Market benchmarks plunged on Monday after China allowed its currency, the yuan, to fall to the lowest level against the U.S. dollar in over a decade. China's move is widely viewed by analysts as retaliation for President Trump's decision last week to impose new tariffs on $300 billion in imported Chinese goods, spurring fresh concern for a global economic slowdown, as the two countries appear far from resolving their ongoing trade war. As of 11 a.m. EDT, the Dow Jones Industrial Average (DJINDICES: ^DJI) was down 585 points to 25,900, and the S&P 500 (SNPINDEX: ^GSPC) had shed 64 points to 2,868.

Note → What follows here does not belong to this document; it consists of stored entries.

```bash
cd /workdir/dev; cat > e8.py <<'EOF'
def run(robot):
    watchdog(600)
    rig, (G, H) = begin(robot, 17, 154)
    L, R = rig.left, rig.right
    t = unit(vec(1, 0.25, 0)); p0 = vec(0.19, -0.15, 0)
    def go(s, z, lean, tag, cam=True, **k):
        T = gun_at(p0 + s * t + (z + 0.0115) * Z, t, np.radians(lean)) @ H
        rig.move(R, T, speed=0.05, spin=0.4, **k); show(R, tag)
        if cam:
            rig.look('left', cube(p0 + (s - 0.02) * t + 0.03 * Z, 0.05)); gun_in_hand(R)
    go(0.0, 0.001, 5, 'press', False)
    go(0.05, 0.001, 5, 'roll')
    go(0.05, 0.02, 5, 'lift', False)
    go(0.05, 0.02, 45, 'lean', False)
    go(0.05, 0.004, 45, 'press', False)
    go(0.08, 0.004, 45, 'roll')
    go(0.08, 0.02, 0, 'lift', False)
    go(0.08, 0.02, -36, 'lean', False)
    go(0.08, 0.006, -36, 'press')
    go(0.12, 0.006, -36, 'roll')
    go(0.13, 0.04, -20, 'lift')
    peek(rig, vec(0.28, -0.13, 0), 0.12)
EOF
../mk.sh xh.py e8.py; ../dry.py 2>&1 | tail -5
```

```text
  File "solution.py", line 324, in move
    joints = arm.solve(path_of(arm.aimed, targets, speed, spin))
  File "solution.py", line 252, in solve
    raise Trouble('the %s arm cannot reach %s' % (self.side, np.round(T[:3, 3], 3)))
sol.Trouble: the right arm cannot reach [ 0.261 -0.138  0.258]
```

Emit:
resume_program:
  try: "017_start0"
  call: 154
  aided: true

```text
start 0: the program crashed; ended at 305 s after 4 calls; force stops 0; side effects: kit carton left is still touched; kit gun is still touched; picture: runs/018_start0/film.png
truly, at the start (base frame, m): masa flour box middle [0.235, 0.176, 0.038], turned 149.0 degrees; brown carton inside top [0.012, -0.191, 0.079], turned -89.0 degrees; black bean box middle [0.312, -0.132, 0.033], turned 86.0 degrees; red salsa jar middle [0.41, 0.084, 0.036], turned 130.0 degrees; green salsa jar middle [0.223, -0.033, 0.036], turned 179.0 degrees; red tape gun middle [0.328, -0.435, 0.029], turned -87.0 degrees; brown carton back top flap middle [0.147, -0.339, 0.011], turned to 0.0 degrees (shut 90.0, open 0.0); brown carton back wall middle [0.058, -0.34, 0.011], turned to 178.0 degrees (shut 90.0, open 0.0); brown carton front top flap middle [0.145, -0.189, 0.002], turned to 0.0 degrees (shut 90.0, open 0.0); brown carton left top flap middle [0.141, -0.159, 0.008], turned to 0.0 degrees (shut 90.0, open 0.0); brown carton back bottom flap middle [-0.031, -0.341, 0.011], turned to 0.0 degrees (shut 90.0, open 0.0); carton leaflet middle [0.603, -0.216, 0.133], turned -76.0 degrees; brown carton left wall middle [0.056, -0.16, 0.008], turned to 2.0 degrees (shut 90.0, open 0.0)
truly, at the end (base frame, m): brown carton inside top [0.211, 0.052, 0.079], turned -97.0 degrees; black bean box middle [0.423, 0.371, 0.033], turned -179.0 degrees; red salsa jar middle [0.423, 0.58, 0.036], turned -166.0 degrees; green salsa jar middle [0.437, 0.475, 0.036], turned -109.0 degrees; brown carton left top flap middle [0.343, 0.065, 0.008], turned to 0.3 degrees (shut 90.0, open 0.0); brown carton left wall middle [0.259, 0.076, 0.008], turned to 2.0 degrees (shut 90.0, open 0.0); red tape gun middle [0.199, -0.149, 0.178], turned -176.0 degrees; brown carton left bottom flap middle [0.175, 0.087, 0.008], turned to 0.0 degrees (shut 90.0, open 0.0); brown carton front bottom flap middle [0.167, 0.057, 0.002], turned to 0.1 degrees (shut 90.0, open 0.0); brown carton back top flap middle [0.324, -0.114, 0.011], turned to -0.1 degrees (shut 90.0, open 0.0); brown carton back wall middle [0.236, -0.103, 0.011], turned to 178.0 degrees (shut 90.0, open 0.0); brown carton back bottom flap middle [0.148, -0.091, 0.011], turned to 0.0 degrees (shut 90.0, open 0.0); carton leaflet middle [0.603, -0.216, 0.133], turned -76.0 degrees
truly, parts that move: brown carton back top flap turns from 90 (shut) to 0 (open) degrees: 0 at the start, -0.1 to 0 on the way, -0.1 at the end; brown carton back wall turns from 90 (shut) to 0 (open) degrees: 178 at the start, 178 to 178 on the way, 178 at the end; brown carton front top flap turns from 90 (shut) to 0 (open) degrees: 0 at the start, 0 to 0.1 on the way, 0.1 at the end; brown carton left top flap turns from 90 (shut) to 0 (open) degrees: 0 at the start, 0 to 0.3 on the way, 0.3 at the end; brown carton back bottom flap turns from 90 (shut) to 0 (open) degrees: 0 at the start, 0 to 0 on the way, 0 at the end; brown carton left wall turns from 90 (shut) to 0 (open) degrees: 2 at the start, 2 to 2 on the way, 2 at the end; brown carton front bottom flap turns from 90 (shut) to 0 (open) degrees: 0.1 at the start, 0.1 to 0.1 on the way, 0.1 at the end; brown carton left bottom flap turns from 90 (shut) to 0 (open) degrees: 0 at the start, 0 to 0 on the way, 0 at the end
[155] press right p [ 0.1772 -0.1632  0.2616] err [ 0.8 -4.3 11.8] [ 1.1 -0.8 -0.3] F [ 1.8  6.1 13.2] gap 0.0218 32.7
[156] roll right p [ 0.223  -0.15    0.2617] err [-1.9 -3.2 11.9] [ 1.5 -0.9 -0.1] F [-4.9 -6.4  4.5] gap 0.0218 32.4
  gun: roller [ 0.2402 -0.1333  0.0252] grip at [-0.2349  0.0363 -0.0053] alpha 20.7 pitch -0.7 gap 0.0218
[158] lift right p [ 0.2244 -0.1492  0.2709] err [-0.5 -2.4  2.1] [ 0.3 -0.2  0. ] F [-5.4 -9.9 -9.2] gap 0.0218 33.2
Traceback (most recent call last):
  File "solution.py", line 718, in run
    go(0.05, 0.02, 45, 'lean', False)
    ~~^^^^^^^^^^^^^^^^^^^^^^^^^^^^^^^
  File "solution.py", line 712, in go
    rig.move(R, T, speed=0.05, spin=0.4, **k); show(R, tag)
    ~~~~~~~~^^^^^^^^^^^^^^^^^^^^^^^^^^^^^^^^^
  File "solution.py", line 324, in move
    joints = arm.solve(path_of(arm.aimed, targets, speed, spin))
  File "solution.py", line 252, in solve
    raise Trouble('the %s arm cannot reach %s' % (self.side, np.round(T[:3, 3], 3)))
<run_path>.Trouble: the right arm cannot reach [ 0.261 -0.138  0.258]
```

Meanwhile, shares of Tyson Foods (NYSE: TSN) managed to buck today's downward pressure with the help of a solid quarterly report, and Cars.com (NYSE: CARS) fell hard after announcing the end of its strategic review without finding a buyer.
Tyson Foods' appetizing quarter
Shares of Tyson Foods gained 7.7% after the protein-centric food leader told investors its fiscal third-quarter 2019 sales grew 8.3% year over year to $10.89 billion, translating into a 2% decline in adjusted net income to $1.47 per share. Though Tyson's revenue was technically below analysts' estimates for closer to $11.05 billion, earnings arrived well above Wall Street's consensus models for $1.41 per share.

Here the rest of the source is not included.